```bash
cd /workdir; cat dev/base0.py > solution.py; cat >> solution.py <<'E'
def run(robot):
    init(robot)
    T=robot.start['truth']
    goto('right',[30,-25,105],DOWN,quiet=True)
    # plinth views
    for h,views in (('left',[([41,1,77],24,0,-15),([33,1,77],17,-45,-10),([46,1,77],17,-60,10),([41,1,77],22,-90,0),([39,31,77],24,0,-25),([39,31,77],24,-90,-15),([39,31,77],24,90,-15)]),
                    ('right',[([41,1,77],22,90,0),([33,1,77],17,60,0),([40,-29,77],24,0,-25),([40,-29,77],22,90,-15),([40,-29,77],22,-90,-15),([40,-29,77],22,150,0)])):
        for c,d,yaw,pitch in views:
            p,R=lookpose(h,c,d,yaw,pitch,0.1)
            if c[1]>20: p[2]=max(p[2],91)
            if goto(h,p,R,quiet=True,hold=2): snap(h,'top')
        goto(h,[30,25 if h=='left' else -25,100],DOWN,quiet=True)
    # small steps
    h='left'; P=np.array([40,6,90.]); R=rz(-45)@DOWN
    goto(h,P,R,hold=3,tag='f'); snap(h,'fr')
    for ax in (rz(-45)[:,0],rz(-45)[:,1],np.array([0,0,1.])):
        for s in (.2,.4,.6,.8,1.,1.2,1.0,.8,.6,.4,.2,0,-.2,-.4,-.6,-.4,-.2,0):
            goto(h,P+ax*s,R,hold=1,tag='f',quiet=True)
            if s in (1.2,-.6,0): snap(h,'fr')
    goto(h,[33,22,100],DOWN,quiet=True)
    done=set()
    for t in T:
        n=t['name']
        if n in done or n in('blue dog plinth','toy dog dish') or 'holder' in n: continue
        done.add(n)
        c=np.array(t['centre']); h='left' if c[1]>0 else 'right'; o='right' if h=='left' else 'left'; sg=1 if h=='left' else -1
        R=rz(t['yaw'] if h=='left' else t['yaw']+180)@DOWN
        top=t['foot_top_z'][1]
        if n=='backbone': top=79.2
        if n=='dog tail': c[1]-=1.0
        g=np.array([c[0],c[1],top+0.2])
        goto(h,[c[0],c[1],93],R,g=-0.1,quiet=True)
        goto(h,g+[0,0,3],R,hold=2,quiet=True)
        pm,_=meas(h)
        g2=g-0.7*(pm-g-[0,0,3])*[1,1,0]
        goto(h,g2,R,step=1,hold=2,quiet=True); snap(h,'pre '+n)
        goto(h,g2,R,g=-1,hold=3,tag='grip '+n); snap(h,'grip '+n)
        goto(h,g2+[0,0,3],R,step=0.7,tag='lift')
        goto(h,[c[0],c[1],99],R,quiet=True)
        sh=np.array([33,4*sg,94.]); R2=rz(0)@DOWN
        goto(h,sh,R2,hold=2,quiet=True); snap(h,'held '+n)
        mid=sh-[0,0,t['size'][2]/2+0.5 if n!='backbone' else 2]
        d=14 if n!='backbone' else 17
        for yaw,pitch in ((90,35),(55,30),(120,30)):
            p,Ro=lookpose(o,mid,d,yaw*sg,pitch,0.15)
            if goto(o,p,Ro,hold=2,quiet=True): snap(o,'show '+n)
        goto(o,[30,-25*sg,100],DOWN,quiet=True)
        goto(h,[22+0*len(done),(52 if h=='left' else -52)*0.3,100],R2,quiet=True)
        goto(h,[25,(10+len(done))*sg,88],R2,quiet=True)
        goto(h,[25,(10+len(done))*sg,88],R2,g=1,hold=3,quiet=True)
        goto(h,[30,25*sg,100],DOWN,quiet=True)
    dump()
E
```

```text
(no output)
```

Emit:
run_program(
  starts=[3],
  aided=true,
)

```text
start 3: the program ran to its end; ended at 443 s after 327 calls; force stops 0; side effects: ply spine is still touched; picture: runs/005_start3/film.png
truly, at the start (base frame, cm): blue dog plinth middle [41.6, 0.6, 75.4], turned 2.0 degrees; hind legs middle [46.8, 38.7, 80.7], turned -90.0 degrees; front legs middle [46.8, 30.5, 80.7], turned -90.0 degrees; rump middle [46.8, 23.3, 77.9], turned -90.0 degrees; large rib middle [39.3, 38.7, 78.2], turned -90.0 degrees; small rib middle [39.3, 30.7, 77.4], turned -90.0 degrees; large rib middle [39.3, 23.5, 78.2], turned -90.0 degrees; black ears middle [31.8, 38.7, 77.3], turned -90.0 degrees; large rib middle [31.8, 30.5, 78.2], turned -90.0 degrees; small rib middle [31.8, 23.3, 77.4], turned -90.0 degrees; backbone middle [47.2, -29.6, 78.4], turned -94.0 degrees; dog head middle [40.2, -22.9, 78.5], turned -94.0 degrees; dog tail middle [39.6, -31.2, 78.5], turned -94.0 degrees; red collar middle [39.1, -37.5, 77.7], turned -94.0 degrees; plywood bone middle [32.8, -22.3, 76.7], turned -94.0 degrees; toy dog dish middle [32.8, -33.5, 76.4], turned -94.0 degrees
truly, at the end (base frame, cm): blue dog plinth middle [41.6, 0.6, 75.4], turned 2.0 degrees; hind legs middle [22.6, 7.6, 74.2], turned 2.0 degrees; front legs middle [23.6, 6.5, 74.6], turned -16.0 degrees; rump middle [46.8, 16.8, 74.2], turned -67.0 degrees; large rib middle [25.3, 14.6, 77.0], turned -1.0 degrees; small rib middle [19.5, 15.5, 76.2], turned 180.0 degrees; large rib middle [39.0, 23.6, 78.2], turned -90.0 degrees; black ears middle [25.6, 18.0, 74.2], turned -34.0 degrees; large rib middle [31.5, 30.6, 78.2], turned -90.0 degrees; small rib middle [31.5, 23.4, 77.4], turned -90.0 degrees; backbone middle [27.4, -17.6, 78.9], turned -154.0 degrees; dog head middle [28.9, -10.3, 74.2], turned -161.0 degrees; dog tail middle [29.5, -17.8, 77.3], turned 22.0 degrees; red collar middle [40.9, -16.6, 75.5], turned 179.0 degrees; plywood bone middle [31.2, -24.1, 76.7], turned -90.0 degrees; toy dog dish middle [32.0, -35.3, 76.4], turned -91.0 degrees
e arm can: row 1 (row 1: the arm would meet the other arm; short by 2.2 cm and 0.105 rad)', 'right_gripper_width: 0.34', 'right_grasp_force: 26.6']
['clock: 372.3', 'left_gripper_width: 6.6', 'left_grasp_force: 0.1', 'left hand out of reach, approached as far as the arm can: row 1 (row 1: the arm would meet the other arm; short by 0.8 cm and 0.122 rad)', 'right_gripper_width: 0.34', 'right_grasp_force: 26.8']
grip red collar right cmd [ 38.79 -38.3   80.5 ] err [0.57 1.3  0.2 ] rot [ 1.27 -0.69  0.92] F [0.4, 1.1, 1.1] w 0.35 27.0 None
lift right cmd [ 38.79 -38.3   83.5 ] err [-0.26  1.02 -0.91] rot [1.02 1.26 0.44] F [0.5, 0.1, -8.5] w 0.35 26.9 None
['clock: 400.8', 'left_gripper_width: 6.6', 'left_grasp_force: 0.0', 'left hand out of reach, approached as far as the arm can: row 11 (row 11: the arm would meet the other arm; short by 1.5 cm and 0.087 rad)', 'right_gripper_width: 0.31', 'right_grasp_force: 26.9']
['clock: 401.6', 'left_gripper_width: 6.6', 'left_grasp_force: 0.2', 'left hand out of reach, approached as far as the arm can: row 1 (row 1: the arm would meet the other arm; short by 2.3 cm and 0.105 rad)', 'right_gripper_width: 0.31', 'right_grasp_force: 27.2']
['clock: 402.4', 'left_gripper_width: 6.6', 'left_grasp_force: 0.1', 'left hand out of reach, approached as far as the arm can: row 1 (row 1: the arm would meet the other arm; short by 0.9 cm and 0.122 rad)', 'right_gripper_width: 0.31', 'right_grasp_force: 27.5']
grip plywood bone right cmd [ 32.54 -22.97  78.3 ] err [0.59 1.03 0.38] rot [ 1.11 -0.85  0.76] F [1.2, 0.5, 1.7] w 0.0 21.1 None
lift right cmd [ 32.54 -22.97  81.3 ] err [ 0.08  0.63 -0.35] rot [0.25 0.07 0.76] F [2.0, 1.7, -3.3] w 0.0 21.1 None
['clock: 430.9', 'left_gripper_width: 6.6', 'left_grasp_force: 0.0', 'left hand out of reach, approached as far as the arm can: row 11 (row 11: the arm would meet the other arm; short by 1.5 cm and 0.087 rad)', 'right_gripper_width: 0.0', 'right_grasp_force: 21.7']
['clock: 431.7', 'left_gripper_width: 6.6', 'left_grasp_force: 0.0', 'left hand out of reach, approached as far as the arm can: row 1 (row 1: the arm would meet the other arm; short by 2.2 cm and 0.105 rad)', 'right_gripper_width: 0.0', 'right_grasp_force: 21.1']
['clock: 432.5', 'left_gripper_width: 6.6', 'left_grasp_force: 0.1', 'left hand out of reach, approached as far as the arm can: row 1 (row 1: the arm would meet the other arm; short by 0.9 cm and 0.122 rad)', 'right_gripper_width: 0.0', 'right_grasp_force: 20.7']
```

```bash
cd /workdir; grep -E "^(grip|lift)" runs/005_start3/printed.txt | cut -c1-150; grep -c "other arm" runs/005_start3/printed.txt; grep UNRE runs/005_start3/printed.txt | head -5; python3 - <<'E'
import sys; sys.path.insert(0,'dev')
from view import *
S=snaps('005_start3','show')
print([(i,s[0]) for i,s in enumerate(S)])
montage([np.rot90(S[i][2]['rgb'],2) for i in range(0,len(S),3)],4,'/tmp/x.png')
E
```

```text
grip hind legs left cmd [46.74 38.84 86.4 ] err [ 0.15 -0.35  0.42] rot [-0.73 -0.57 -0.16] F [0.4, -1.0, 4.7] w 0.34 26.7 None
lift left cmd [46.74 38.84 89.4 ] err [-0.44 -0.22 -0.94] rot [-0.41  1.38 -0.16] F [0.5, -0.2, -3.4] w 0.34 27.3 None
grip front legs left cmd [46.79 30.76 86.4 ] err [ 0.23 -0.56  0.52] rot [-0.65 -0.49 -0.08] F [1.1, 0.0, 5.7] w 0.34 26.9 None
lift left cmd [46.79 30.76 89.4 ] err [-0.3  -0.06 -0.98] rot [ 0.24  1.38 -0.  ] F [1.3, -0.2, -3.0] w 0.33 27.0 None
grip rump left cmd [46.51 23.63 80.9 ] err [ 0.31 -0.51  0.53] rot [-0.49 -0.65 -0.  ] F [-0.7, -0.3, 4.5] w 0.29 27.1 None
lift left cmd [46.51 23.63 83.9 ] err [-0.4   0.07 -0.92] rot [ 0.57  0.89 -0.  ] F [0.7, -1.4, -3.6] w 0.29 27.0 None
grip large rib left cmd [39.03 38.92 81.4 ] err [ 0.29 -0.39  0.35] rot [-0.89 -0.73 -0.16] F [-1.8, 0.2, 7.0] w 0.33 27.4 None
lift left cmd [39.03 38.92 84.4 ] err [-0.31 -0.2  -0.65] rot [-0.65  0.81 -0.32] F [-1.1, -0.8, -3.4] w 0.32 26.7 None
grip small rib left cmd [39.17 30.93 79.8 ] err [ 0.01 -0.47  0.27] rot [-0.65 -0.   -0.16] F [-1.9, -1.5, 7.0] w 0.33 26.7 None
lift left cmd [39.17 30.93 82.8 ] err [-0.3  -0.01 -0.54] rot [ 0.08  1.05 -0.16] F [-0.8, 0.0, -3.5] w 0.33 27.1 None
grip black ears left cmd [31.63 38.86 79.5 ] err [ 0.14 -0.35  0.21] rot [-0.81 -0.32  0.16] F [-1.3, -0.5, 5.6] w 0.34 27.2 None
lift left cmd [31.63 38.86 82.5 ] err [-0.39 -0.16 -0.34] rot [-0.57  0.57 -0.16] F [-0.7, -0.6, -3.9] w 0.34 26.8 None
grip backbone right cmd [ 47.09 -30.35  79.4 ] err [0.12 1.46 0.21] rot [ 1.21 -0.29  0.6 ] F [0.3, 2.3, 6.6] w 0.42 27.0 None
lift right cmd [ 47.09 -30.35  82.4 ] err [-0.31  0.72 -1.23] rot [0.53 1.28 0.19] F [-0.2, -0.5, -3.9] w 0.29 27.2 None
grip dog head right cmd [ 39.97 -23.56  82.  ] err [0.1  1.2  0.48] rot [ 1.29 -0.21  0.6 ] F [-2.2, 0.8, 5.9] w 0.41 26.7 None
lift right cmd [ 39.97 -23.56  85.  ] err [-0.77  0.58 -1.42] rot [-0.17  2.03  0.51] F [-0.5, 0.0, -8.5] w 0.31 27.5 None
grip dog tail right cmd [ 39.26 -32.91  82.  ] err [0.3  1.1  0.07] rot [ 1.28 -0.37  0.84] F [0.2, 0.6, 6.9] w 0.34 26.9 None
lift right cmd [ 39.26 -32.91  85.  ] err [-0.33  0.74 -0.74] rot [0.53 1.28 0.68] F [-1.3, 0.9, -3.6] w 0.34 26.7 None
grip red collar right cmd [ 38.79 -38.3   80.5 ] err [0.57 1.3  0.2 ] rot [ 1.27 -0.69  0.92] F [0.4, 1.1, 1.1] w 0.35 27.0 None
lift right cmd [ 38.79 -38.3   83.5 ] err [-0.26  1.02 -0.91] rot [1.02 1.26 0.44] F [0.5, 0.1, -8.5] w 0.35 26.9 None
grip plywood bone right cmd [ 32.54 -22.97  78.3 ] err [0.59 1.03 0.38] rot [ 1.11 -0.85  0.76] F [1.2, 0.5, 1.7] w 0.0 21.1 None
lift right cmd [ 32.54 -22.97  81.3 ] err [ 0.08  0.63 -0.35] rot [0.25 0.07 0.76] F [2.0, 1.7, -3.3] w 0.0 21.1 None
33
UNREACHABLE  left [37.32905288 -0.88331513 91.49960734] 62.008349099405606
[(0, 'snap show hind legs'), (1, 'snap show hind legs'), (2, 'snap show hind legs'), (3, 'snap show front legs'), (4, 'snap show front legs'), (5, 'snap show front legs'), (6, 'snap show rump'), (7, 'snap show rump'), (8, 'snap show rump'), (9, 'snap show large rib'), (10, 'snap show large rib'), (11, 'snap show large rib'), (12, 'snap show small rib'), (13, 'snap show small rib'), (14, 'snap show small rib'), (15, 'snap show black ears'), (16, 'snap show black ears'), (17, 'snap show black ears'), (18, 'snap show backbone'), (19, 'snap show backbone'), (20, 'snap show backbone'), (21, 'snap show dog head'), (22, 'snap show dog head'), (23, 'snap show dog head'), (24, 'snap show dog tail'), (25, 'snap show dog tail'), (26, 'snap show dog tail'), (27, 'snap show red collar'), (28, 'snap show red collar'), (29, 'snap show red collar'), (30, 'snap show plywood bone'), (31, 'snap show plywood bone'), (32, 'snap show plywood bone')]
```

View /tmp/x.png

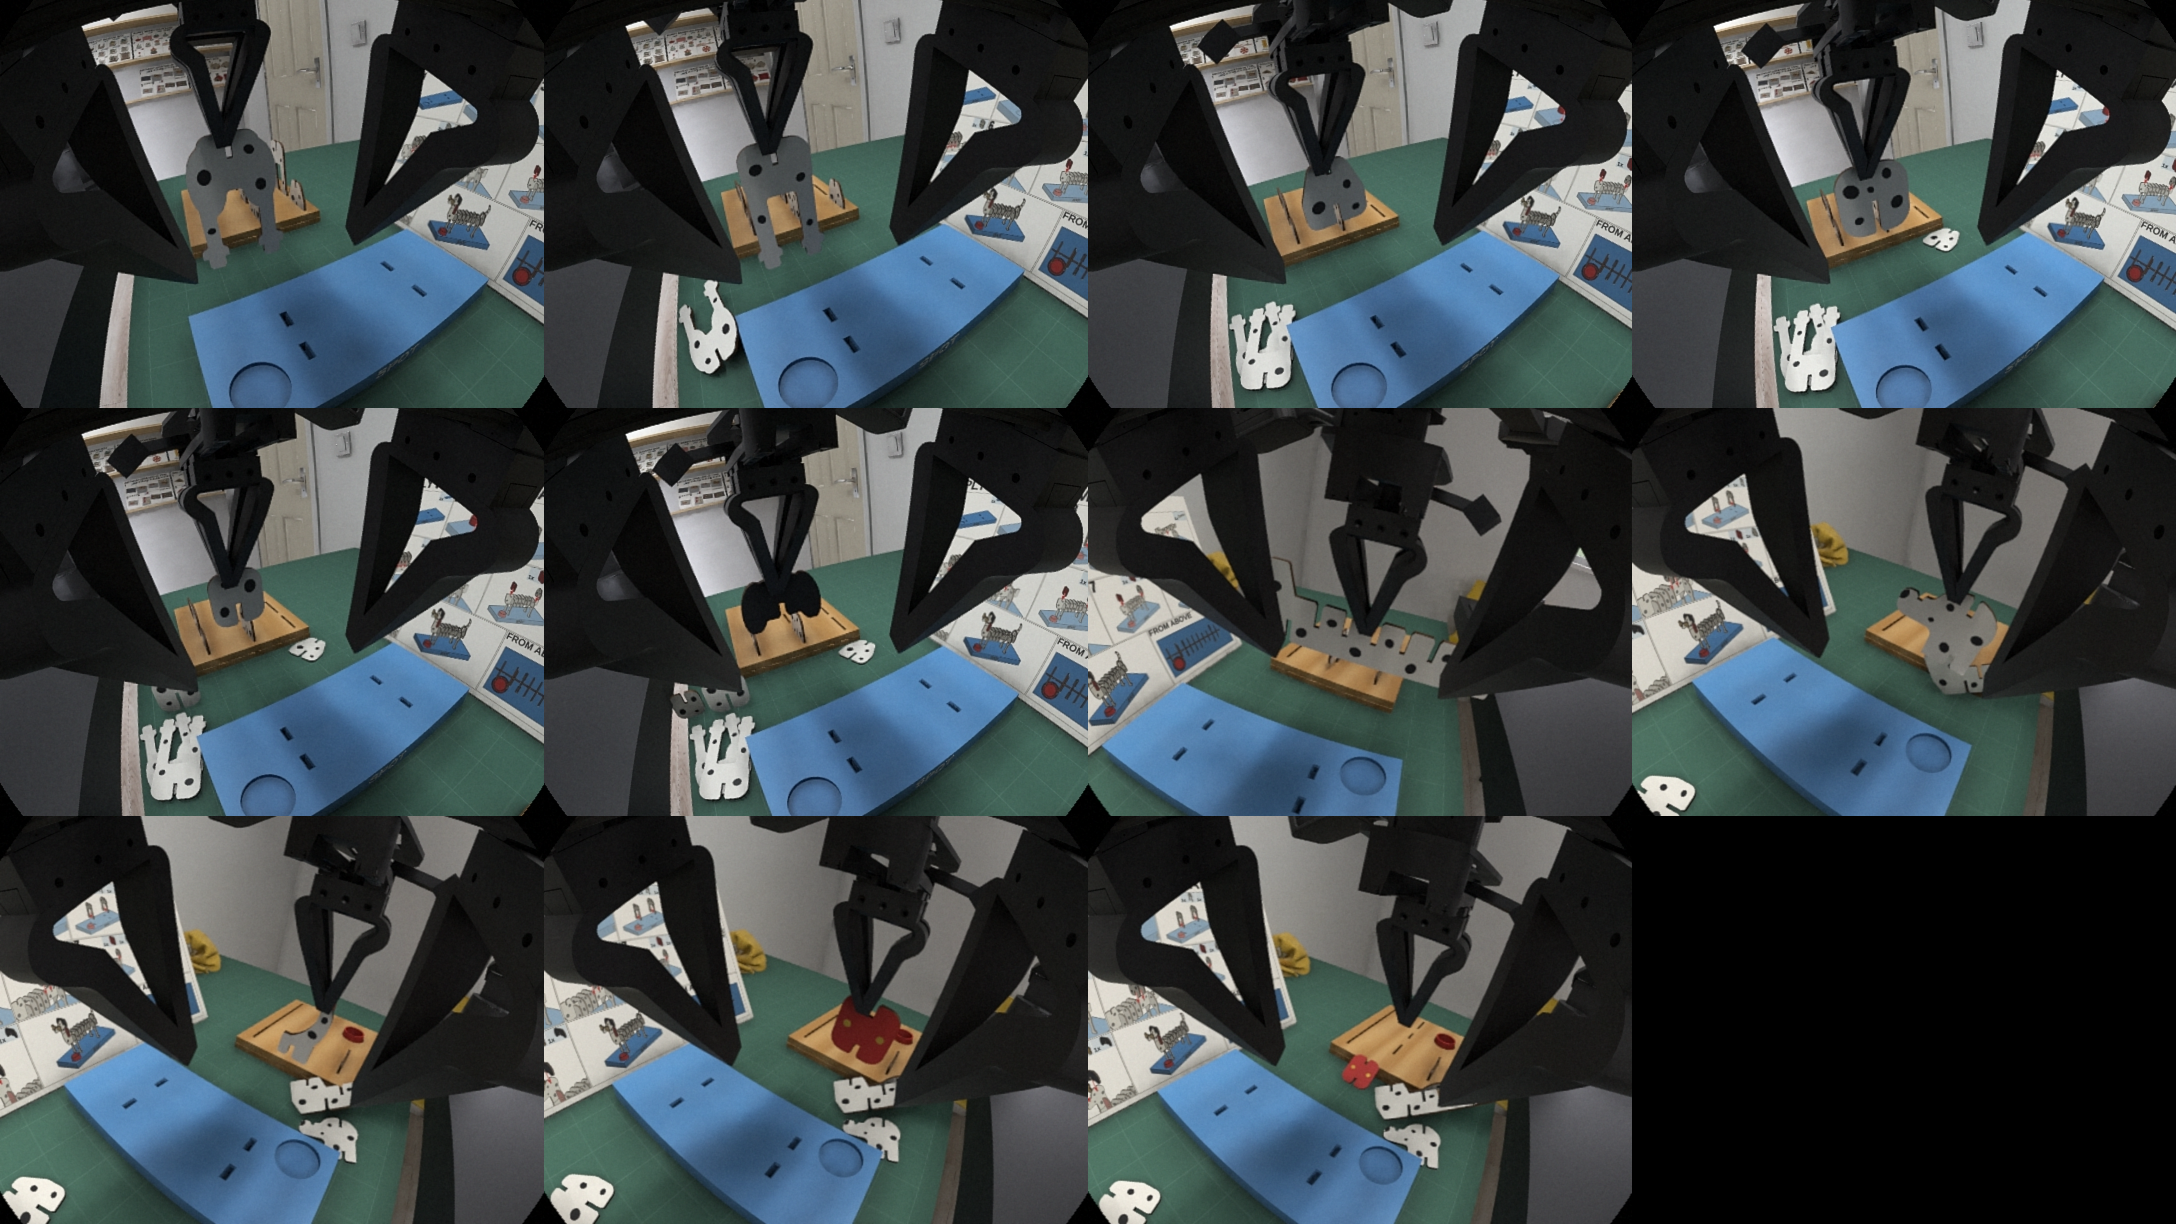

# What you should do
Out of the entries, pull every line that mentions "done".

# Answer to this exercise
    done=set()
        if n in done or n in('blue dog plinth','toy dog dish') or 'holder' in n: continue
        done.add(n)
        goto(h,[22+0*len(done),(52 if h=='left' else -52)*0.3,100],R2,quiet=True)
        goto(h,[25,(10+len(done))*sg,88],R2,quiet=True)
        goto(h,[25,(10+len(done))*sg,88],R2,g=1,hold=3,quiet=True)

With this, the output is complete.